Why time studies only show you the best part of the day

The standard tool for understanding a production line has been the time study for decades. Someone walks the floor with a clipboard. They observe, record, go back to their desk and write a report.

Jeff knows this ritual. He also knows its flaw.

"When you do a time study, everybody's working as fast as they can. You're an overlord with a clipboard, and you're seeing the best part of the day."

Most downtime doesn't happen during the best part of the day. It happens during a handover, a setup, a moment when nobody with a clipboard is watching. An operator adjusts a knife position. The web nicks. The line stops. By the time anyone asks what happened, the moment is gone.

"There's no way you can get that from process data," Jeff says. "But you need to know why it happened."

Video fills that gap — not just as footage, but as context. What were the ten minutes before? Not what the sensors logged. What actually happened.
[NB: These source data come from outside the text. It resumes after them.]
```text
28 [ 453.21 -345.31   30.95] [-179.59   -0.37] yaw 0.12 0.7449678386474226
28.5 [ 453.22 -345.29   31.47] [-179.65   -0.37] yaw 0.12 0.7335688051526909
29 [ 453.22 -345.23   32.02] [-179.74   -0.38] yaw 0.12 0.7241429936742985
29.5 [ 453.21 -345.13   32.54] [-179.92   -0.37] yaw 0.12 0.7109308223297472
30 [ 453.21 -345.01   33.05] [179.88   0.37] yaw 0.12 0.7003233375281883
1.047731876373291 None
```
Jeff's team tested this with a quality defect that kept appearing on one of their lines. They pulled the last 15 instances. In every case, within ten minutes of the defect, an operator had been at the die and cleaned the lip improperly. They had video for each one.

"When you can show that to an executive — here's the footage, here's the process data, here's the correlation — you don't need to spend time making the case. The answer is right there."

How a non-engineer found hundreds of thousands in yield opportunity in an hour

Jeff blocked out one hour. A specific yield problem had been nagging at him and he wanted to look at it properly.

He doesn't work on the line. He's not a process engineer. He had no particular reason to be the one to find it.

Within the hour, he had found hundreds of thousands of dollars in yield opportunity.

There was a quality metric at the very beginning of the process that correlated directly with downstream yield loss. When Jeff first saw the relationship, he didn't believe it.

"My answer was: no, this can't be correct. Because if it were correct, we would have solved this already."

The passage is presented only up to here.